When that big knock arrives, a key disruption question is whether a single small team, initially a tiny fraction of world power, could not only find a way to make that key pivotal parameter usefully changeable, but also keep exclusive control over that ability for long enough. That is, could an initially weak team find and exclusively hold this new ability to grow internally so much as to be able to overwhelm the entire rest of the world, doing so quickly and stealthily enough to avoid retaliation or conquest by others in its early weak period?
Such a scenario is possible, but based on the considerations raised so far in this post, it seems rather unlikely. Someone might show us details of how upcoming newly changeable parameters actually interact with other important parameters, and overcome this initial presumption; but until they do this should be our best estimate. Yes the first humans did something similar, but the first farmers and industrialists did not. And we understand why: as more parameters have entered the changeable set, teams have found more ways to learn and copy from each other, and we have become more dependent on one another via a more elaborate international division of labor.
In sum, as we move more of our data, skills, knowledge, heuristics, reasoning strategies, etc. into non-human hardware, that will change the aggregate “intelligence” of that hardware, and raise our gains from improving the organization of that hardware.

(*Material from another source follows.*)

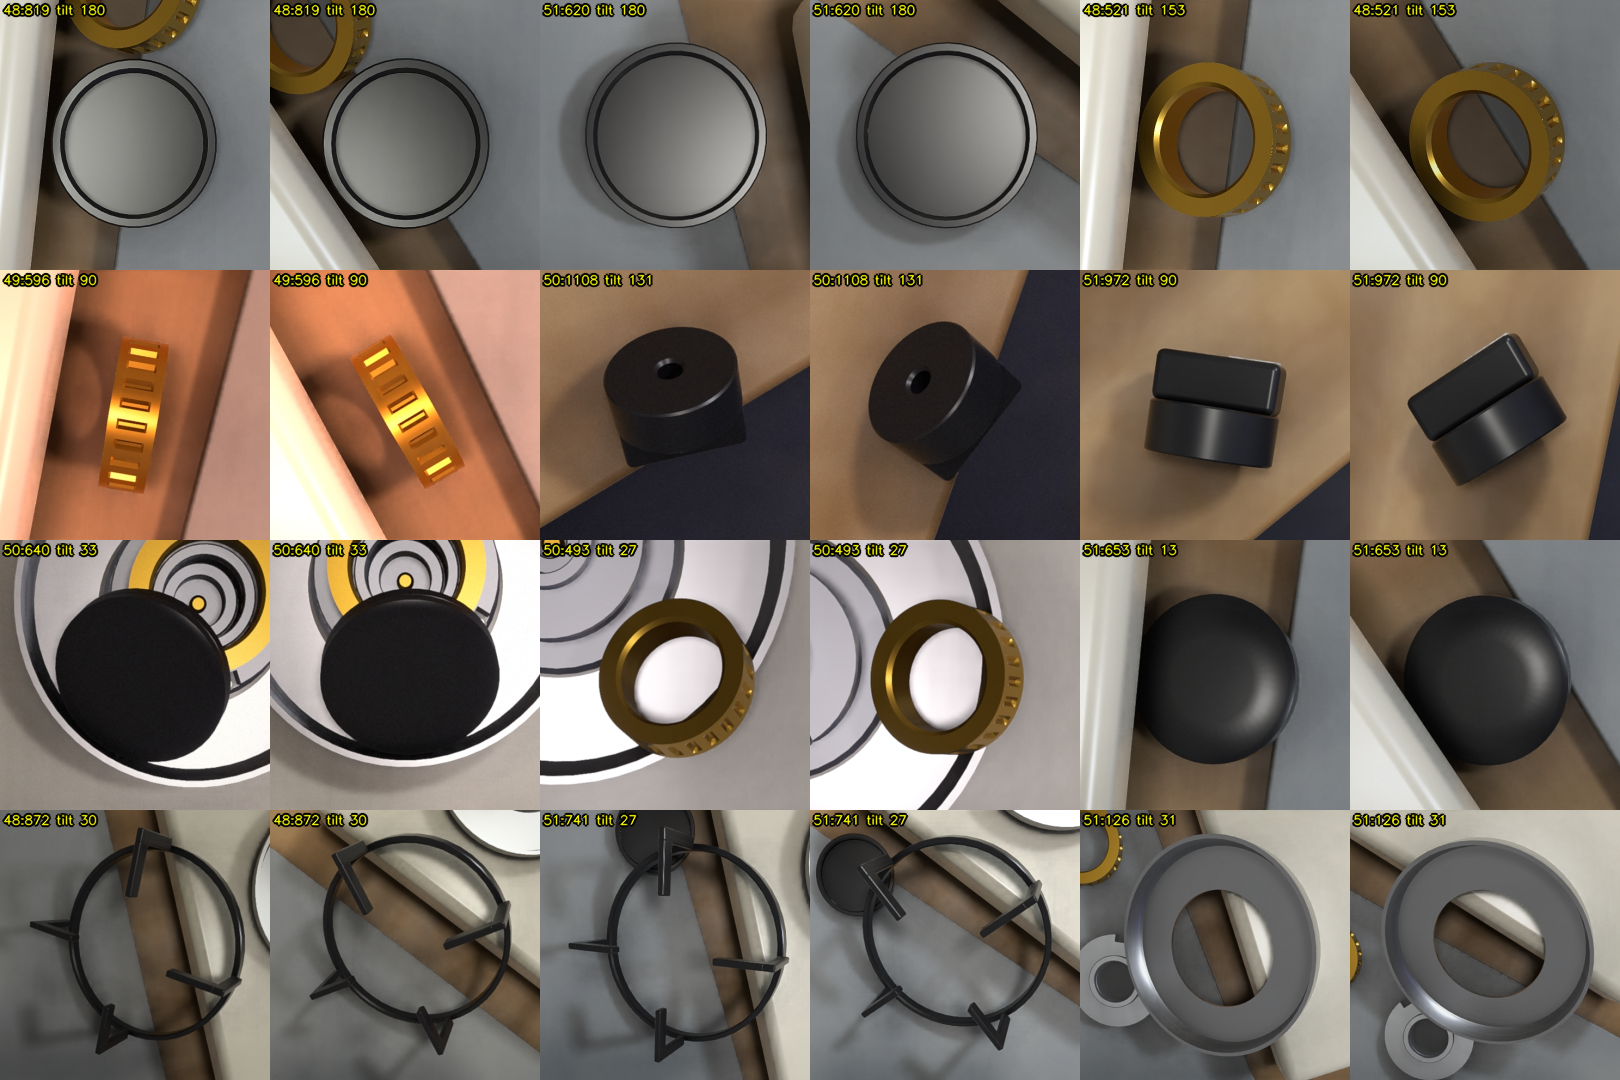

We may do this via ordinary software, via special “general artificial intelligence” software, via whole brain emulations, or something else. This change will in a sense add to the set of changeable parameters in our system of dozens of interdependent parameters. While each such added parameter is unlikely to change our overall system growth rate, one such change probably will. But because of greater info sharing and specialization, a single small team seems unlikely to hold and use this change internally enough to overwhelm the rest of the world.